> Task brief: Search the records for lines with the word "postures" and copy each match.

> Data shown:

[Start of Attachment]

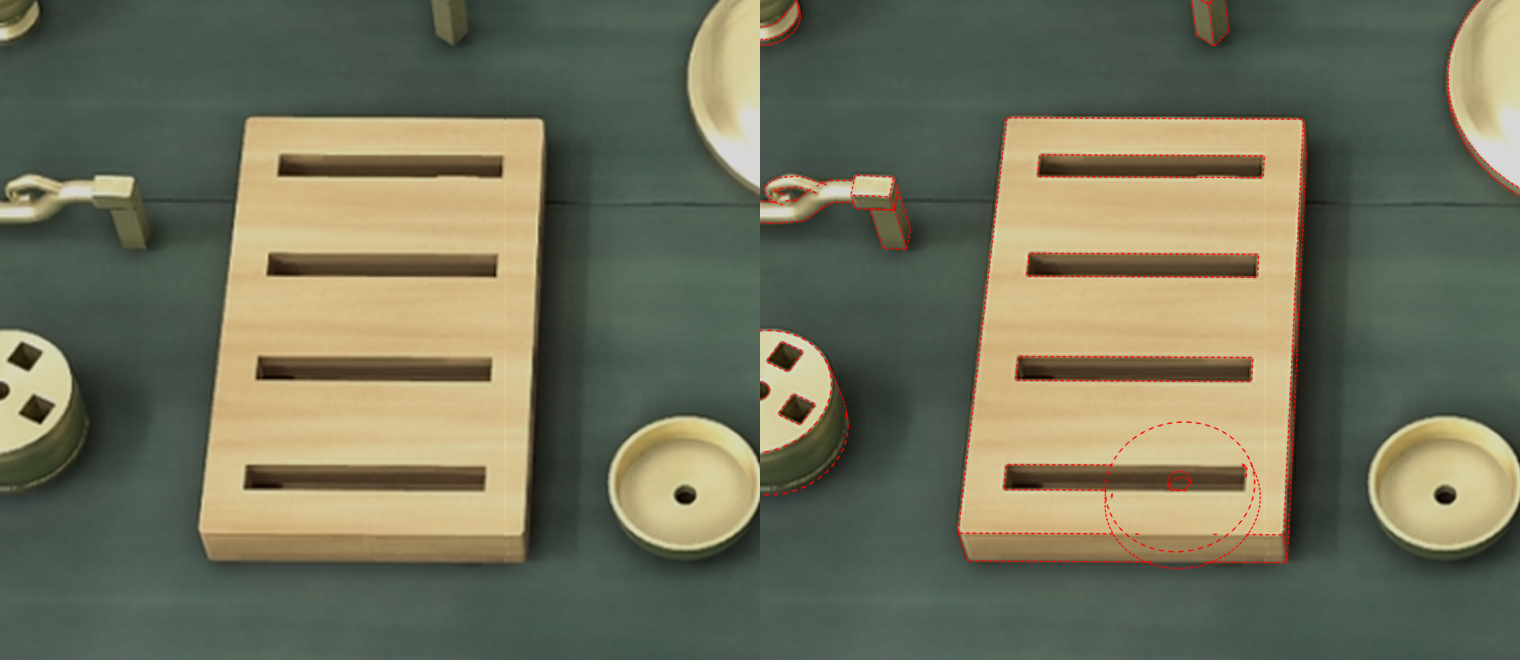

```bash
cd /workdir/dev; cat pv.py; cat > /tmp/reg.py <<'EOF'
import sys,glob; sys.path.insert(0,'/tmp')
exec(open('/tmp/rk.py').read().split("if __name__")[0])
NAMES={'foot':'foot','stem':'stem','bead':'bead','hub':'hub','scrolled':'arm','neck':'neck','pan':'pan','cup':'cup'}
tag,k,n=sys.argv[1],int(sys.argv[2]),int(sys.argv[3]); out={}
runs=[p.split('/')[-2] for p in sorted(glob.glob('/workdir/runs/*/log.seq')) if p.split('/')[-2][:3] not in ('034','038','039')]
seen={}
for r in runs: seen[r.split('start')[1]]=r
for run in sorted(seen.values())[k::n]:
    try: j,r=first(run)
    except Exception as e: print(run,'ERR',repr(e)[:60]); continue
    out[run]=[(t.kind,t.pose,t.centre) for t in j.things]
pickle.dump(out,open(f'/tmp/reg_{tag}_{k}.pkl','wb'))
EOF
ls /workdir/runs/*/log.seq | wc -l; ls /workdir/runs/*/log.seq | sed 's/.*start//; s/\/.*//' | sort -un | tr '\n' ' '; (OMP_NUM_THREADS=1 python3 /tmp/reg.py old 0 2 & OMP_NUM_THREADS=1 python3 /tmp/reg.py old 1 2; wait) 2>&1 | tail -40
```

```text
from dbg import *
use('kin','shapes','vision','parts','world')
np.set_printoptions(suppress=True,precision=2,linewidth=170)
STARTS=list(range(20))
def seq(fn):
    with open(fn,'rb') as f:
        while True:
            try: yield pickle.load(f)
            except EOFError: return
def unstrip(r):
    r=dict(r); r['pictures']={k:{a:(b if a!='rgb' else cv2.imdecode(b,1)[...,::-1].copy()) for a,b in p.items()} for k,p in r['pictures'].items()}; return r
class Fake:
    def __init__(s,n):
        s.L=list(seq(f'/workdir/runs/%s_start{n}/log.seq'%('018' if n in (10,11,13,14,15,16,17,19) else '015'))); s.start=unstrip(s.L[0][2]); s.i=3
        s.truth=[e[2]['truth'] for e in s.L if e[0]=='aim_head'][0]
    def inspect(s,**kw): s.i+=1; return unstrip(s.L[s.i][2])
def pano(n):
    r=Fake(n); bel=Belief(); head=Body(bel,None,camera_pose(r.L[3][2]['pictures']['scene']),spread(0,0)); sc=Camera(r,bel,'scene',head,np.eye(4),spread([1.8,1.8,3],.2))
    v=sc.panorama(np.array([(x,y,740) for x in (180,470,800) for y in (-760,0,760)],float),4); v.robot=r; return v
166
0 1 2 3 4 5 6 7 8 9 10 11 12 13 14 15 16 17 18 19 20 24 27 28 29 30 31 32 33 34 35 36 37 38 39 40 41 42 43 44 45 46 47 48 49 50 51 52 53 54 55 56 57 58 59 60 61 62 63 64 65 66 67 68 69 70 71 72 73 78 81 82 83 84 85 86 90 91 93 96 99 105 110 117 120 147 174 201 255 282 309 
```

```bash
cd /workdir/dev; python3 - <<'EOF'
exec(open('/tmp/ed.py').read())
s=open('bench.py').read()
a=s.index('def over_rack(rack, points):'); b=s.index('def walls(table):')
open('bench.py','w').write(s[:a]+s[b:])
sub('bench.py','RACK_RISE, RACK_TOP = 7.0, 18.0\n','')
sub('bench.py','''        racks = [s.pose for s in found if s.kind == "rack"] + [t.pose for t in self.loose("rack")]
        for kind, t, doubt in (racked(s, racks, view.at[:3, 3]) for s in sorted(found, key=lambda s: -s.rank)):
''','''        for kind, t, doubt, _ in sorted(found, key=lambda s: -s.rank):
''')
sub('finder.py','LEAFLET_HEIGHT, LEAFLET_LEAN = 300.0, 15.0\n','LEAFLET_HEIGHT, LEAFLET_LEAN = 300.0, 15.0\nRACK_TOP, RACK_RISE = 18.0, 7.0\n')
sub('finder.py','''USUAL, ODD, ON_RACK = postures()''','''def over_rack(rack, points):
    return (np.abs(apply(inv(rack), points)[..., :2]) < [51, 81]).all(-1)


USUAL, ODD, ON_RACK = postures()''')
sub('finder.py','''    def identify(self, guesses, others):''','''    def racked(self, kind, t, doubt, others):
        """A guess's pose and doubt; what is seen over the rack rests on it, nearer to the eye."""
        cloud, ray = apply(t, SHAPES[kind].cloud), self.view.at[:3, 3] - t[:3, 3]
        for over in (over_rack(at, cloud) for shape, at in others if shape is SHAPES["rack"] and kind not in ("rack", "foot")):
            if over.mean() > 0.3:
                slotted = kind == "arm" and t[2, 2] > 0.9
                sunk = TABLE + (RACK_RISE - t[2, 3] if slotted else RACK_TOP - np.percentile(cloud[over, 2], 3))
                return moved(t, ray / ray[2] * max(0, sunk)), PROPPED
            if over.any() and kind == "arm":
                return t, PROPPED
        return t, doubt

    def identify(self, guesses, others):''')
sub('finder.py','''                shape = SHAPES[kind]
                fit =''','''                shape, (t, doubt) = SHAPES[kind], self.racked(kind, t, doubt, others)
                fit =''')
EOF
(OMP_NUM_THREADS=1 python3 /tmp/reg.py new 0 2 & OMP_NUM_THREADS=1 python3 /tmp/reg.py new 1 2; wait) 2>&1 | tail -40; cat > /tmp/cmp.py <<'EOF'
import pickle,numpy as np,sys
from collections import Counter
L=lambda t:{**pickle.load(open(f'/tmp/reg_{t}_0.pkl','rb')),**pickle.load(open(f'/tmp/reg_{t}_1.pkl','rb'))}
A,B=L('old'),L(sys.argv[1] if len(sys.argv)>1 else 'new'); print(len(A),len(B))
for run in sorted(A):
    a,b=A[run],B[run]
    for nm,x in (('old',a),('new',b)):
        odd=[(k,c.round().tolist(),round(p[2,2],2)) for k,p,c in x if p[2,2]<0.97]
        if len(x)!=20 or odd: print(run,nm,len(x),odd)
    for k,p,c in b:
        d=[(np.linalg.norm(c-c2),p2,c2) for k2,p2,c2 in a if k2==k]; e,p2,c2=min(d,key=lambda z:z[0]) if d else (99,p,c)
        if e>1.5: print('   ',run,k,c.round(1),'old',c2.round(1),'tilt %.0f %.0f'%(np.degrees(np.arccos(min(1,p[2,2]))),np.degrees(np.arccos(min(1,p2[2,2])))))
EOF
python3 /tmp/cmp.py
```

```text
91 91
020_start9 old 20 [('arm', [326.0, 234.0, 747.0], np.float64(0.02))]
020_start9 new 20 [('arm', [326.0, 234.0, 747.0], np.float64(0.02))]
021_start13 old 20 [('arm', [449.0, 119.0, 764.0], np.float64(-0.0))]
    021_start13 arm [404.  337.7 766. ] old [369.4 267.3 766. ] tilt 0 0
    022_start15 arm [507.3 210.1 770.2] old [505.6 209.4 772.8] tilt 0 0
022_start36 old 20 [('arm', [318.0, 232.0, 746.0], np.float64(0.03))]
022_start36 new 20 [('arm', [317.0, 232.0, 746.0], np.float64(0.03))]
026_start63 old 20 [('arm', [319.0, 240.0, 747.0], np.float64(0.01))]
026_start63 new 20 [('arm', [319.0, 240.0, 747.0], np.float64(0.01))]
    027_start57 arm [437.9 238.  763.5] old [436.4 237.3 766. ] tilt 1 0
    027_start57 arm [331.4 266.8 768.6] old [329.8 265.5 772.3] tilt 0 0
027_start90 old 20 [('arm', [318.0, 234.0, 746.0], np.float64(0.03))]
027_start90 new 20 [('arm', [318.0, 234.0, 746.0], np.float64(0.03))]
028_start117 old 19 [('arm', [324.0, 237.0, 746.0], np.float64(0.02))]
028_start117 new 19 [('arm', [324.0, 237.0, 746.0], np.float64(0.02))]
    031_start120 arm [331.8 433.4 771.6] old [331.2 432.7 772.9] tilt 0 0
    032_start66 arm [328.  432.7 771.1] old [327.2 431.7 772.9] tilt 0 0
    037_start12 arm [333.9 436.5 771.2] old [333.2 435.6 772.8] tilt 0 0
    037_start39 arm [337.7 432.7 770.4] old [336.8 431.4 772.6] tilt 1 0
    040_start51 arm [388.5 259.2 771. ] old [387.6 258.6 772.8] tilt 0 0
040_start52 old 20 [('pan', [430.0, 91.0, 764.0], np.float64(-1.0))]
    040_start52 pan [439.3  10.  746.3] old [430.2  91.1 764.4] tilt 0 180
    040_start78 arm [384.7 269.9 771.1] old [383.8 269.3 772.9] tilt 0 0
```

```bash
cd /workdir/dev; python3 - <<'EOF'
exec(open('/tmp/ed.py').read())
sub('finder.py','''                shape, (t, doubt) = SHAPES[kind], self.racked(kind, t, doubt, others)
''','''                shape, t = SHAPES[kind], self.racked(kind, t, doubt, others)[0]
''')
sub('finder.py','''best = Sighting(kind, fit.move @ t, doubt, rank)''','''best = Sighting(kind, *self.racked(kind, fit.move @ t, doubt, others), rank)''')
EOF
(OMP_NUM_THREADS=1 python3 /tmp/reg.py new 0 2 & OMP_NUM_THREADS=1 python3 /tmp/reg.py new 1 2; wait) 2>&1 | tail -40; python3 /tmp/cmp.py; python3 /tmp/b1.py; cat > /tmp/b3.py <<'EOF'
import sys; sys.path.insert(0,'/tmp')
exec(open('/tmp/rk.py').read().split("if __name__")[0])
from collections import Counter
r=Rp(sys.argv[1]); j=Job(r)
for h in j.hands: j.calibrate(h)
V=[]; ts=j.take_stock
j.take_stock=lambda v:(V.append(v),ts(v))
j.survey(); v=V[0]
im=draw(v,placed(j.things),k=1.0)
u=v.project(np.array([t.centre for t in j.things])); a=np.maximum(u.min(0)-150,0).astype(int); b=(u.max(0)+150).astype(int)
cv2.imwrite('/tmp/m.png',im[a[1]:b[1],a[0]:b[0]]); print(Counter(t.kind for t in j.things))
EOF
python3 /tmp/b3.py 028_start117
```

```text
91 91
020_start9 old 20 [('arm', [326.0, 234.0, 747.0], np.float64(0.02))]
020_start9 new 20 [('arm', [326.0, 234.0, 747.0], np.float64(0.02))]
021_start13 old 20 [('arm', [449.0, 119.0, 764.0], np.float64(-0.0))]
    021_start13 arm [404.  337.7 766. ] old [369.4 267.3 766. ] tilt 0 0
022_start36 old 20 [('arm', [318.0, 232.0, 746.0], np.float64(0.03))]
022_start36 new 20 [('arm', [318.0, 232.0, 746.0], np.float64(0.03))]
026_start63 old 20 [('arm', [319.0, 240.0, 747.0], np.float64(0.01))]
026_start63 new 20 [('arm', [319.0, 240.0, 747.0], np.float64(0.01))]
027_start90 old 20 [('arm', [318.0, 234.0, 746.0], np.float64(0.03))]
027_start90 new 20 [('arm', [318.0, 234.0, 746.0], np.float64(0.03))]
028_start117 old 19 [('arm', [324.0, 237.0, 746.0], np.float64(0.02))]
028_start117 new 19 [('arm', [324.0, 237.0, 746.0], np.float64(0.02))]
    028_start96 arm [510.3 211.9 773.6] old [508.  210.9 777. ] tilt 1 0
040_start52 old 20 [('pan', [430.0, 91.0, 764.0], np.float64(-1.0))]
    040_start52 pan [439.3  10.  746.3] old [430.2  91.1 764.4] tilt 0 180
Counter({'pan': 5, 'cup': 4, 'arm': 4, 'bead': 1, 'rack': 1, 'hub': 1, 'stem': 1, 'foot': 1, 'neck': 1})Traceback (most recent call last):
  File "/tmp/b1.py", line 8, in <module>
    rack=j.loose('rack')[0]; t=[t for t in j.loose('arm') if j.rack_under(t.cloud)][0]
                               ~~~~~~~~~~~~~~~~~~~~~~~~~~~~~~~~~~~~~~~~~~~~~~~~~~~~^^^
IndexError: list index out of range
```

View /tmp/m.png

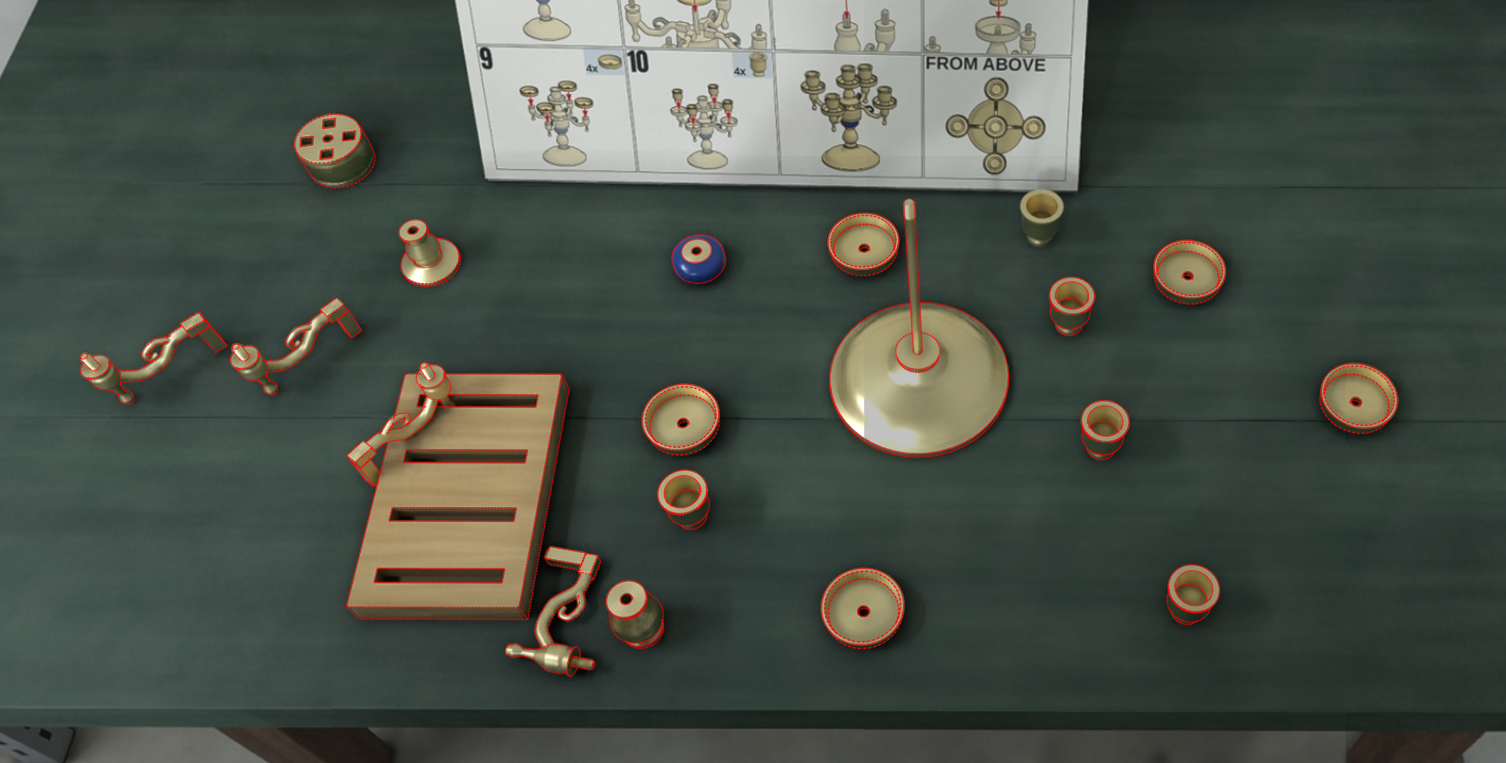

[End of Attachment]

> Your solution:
sub('finder.py','''USUAL, ODD, ON_RACK = postures()''','''def over_rack(rack, points):
USUAL, ODD, ON_RACK = postures()''')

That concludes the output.